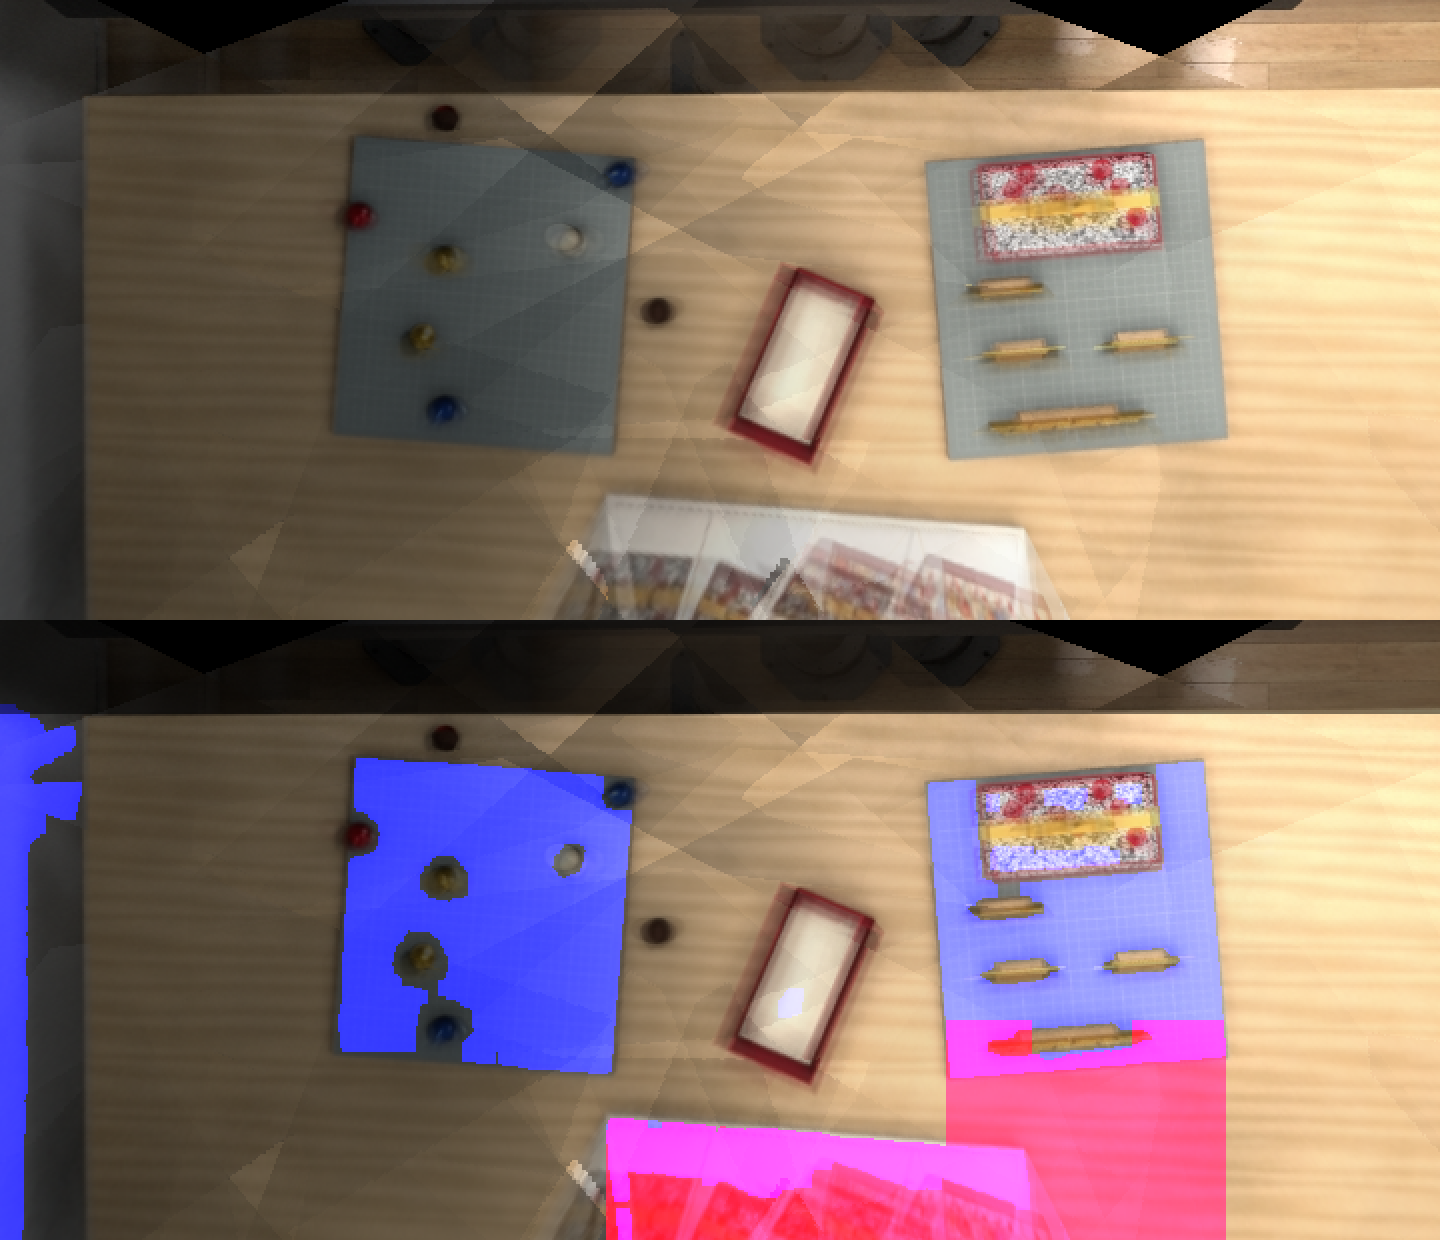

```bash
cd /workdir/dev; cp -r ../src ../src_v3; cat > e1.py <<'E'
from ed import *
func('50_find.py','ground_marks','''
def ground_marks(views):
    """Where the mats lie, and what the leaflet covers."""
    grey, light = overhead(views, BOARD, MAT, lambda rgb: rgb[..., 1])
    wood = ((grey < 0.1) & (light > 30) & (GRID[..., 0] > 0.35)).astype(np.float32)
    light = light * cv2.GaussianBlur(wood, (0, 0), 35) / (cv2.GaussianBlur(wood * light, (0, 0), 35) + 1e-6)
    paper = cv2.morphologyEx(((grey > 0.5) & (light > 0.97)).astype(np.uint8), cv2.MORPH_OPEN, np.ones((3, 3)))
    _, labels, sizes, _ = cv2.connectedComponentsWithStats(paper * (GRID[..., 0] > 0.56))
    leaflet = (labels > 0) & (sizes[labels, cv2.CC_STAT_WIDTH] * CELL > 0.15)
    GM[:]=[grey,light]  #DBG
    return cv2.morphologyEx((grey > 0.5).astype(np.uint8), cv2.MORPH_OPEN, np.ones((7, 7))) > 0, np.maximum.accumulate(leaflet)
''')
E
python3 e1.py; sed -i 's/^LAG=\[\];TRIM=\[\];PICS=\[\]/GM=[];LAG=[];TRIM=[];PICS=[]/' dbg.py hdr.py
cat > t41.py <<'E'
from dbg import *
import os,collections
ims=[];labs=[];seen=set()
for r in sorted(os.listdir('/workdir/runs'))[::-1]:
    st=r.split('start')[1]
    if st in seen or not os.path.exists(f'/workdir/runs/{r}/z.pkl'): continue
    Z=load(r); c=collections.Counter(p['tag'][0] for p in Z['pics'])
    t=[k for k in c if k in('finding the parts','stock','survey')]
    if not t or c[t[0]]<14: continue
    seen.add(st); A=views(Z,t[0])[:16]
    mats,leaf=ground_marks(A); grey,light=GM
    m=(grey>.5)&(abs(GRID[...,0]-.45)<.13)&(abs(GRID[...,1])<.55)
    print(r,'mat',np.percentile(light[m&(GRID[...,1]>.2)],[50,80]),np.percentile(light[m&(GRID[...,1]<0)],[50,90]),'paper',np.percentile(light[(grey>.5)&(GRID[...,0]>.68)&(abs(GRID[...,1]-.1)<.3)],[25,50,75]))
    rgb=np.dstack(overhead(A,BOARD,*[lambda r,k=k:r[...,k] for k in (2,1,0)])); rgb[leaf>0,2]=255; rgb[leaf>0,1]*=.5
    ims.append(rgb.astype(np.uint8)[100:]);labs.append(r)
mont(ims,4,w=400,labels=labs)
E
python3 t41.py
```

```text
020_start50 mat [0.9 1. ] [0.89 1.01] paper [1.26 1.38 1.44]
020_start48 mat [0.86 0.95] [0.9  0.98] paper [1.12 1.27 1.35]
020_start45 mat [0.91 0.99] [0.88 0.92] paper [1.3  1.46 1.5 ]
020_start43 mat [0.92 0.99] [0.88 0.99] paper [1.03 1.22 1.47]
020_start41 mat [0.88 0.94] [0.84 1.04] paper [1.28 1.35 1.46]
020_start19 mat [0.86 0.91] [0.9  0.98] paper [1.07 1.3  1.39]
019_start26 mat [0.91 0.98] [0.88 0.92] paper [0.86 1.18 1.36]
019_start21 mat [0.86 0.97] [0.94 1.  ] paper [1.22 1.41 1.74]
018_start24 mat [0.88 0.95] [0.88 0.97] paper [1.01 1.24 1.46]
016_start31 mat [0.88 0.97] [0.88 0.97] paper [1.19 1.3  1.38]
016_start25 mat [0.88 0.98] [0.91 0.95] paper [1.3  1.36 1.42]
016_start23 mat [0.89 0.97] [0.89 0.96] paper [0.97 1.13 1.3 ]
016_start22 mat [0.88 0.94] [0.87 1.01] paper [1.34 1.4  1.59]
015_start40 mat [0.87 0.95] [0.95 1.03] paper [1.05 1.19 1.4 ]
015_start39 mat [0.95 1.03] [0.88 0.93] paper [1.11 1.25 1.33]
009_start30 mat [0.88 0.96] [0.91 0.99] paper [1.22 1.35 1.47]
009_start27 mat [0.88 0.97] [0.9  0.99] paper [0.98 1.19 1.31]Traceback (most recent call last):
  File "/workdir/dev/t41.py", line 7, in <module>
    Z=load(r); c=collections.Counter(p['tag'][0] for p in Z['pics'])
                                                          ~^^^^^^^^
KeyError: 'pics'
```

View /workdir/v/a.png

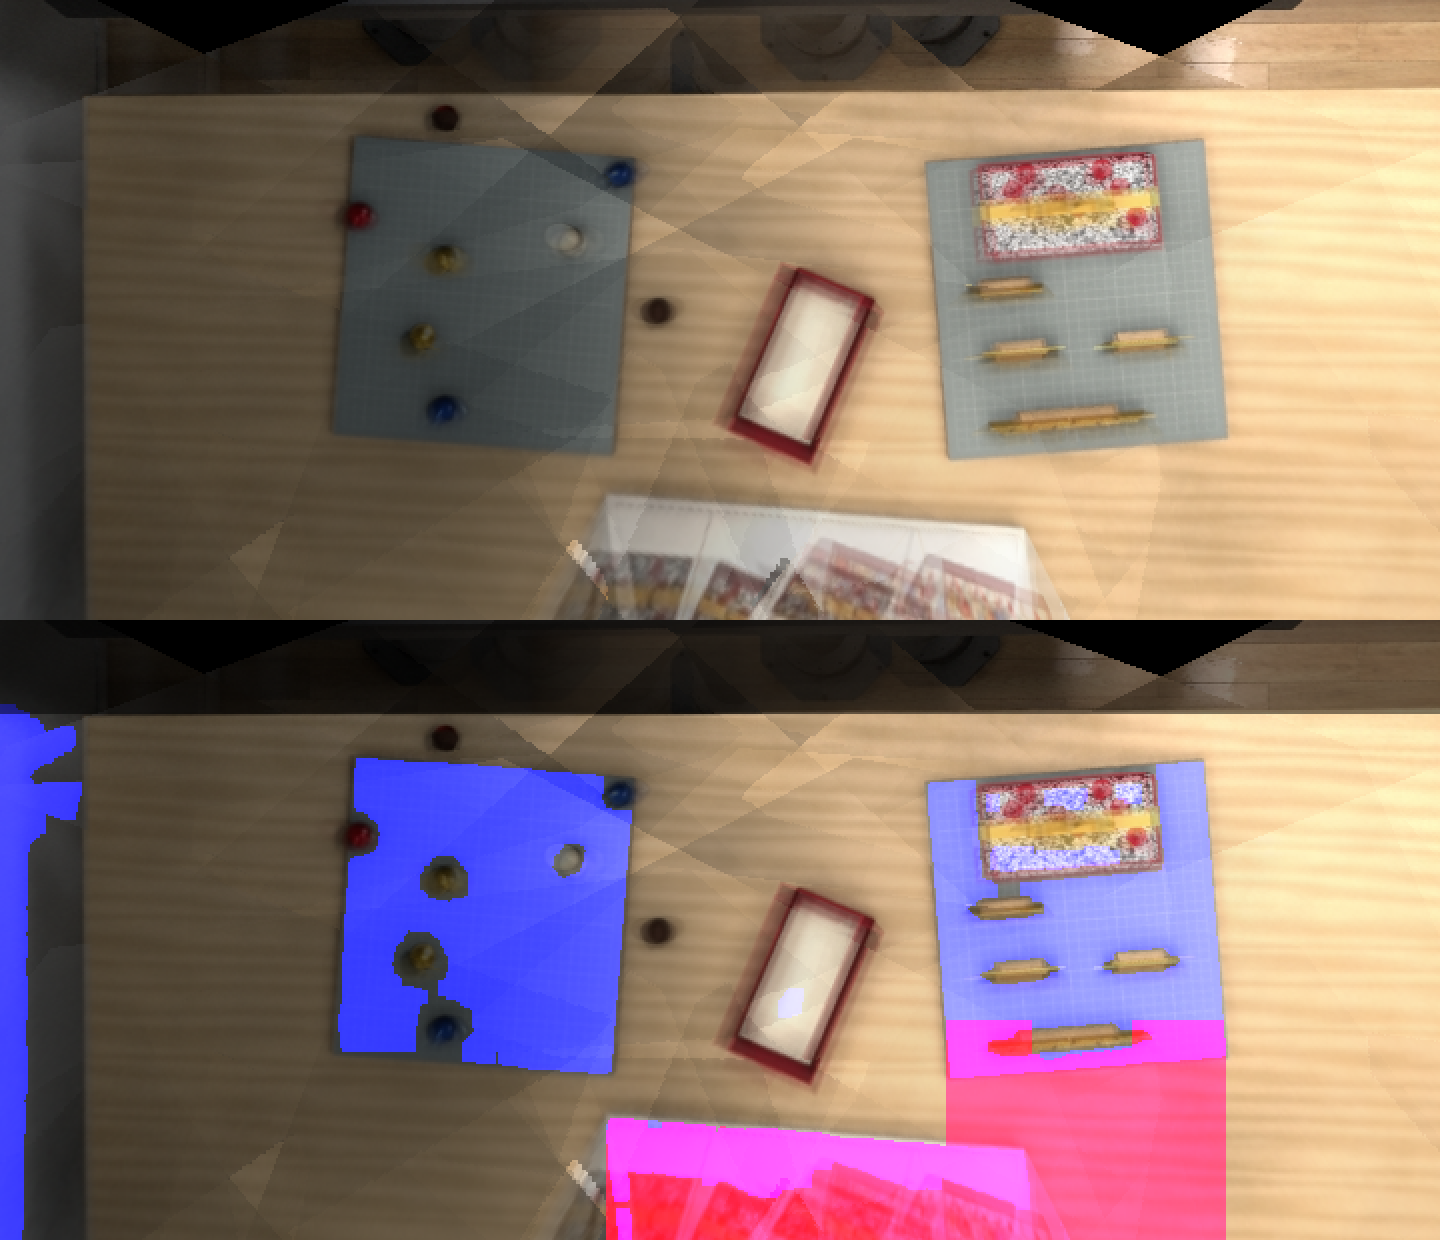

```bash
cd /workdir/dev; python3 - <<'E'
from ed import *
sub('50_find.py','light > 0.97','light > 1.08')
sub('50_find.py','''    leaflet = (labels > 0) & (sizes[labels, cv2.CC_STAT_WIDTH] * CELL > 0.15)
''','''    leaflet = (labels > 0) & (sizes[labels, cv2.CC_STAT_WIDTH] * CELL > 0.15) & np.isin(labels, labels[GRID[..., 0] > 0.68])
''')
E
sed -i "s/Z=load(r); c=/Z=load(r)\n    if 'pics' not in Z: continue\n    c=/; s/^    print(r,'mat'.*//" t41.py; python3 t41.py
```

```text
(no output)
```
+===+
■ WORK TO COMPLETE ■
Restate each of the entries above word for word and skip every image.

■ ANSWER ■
```bash
cd /workdir/dev; cp -r ../src ../src_v3; cat > e1.py <<'E'
from ed import *
func('50_find.py','ground_marks','''
def ground_marks(views):
    """Where the mats lie, and what the leaflet covers."""
    grey, light = overhead(views, BOARD, MAT, lambda rgb: rgb[..., 1])
    wood = ((grey < 0.1) & (light > 30) & (GRID[..., 0] > 0.35)).astype(np.float32)
    light = light * cv2.GaussianBlur(wood, (0, 0), 35) / (cv2.GaussianBlur(wood * light, (0, 0), 35) + 1e-6)
    paper = cv2.morphologyEx(((grey > 0.5) & (light > 0.97)).astype(np.uint8), cv2.MORPH_OPEN, np.ones((3, 3)))
    _, labels, sizes, _ = cv2.connectedComponentsWithStats(paper * (GRID[..., 0] > 0.56))
    leaflet = (labels > 0) & (sizes[labels, cv2.CC_STAT_WIDTH] * CELL > 0.15)
    GM[:]=[grey,light]  #DBG
    return cv2.morphologyEx((grey > 0.5).astype(np.uint8), cv2.MORPH_OPEN, np.ones((7, 7))) > 0, np.maximum.accumulate(leaflet)
''')
E
python3 e1.py; sed -i 's/^LAG=\[\];TRIM=\[\];PICS=\[\]/GM=[];LAG=[];TRIM=[];PICS=[]/' dbg.py hdr.py
cat > t41.py <<'E'
from dbg import *
import os,collections
ims=[];labs=[];seen=set()
for r in sorted(os.listdir('/workdir/runs'))[::-1]:
    st=r.split('start')[1]
    if st in seen or not os.path.exists(f'/workdir/runs/{r}/z.pkl'): continue
    Z=load(r); c=collections.Counter(p['tag'][0] for p in Z['pics'])
    t=[k for k in c if k in('finding the parts','stock','survey')]
    if not t or c[t[0]]<14: continue
    seen.add(st); A=views(Z,t[0])[:16]
    mats,leaf=ground_marks(A); grey,light=GM
    m=(grey>.5)&(abs(GRID[...,0]-.45)<.13)&(abs(GRID[...,1])<.55)
    print(r,'mat',np.percentile(light[m&(GRID[...,1]>.2)],[50,80]),np.percentile(light[m&(GRID[...,1]<0)],[50,90]),'paper',np.percentile(light[(grey>.5)&(GRID[...,0]>.68)&(abs(GRID[...,1]-.1)<.3)],[25,50,75]))
    rgb=np.dstack(overhead(A,BOARD,*[lambda r,k=k:r[...,k] for k in (2,1,0)])); rgb[leaf>0,2]=255; rgb[leaf>0,1]*=.5
    ims.append(rgb.astype(np.uint8)[100:]);labs.append(r)
mont(ims,4,w=400,labels=labs)
E
python3 t41.py
```

```text
020_start50 mat [0.9 1. ] [0.89 1.01] paper [1.26 1.38 1.44]
020_start48 mat [0.86 0.95] [0.9  0.98] paper [1.12 1.27 1.35]
020_start45 mat [0.91 0.99] [0.88 0.92] paper [1.3  1.46 1.5 ]
020_start43 mat [0.92 0.99] [0.88 0.99] paper [1.03 1.22 1.47]
020_start41 mat [0.88 0.94] [0.84 1.04] paper [1.28 1.35 1.46]
020_start19 mat [0.86 0.91] [0.9  0.98] paper [1.07 1.3  1.39]
019_start26 mat [0.91 0.98] [0.88 0.92] paper [0.86 1.18 1.36]
019_start21 mat [0.86 0.97] [0.94 1.  ] paper [1.22 1.41 1.74]
018_start24 mat [0.88 0.95] [0.88 0.97] paper [1.01 1.24 1.46]
016_start31 mat [0.88 0.97] [0.88 0.97] paper [1.19 1.3  1.38]
016_start25 mat [0.88 0.98] [0.91 0.95] paper [1.3  1.36 1.42]
016_start23 mat [0.89 0.97] [0.89 0.96] paper [0.97 1.13 1.3 ]
016_start22 mat [0.88 0.94] [0.87 1.01] paper [1.34 1.4  1.59]
015_start40 mat [0.87 0.95] [0.95 1.03] paper [1.05 1.19 1.4 ]
015_start39 mat [0.95 1.03] [0.88 0.93] paper [1.11 1.25 1.33]
009_start30 mat [0.88 0.96] [0.91 0.99] paper [1.22 1.35 1.47]
009_start27 mat [0.88 0.97] [0.9  0.99] paper [0.98 1.19 1.31]Traceback (most recent call last):
  File "/workdir/dev/t41.py", line 7, in <module>
    Z=load(r); c=collections.Counter(p['tag'][0] for p in Z['pics'])
                                                          ~^^^^^^^^
KeyError: 'pics'
```

View /workdir/v/a.png


```bash
cd /workdir/dev; python3 - <<'E'
from ed import *
sub('50_find.py','light > 0.97','light > 1.08')
sub('50_find.py','''    leaflet = (labels > 0) & (sizes[labels, cv2.CC_STAT_WIDTH] * CELL > 0.15)
''','''    leaflet = (labels > 0) & (sizes[labels, cv2.CC_STAT_WIDTH] * CELL > 0.15) & np.isin(labels, labels[GRID[..., 0] > 0.68])
''')
E
sed -i "s/Z=load(r); c=/Z=load(r)\n    if 'pics' not in Z: continue\n    c=/; s/^    print(r,'mat'.*//" t41.py; python3 t41.py
```

```text
(no output)
```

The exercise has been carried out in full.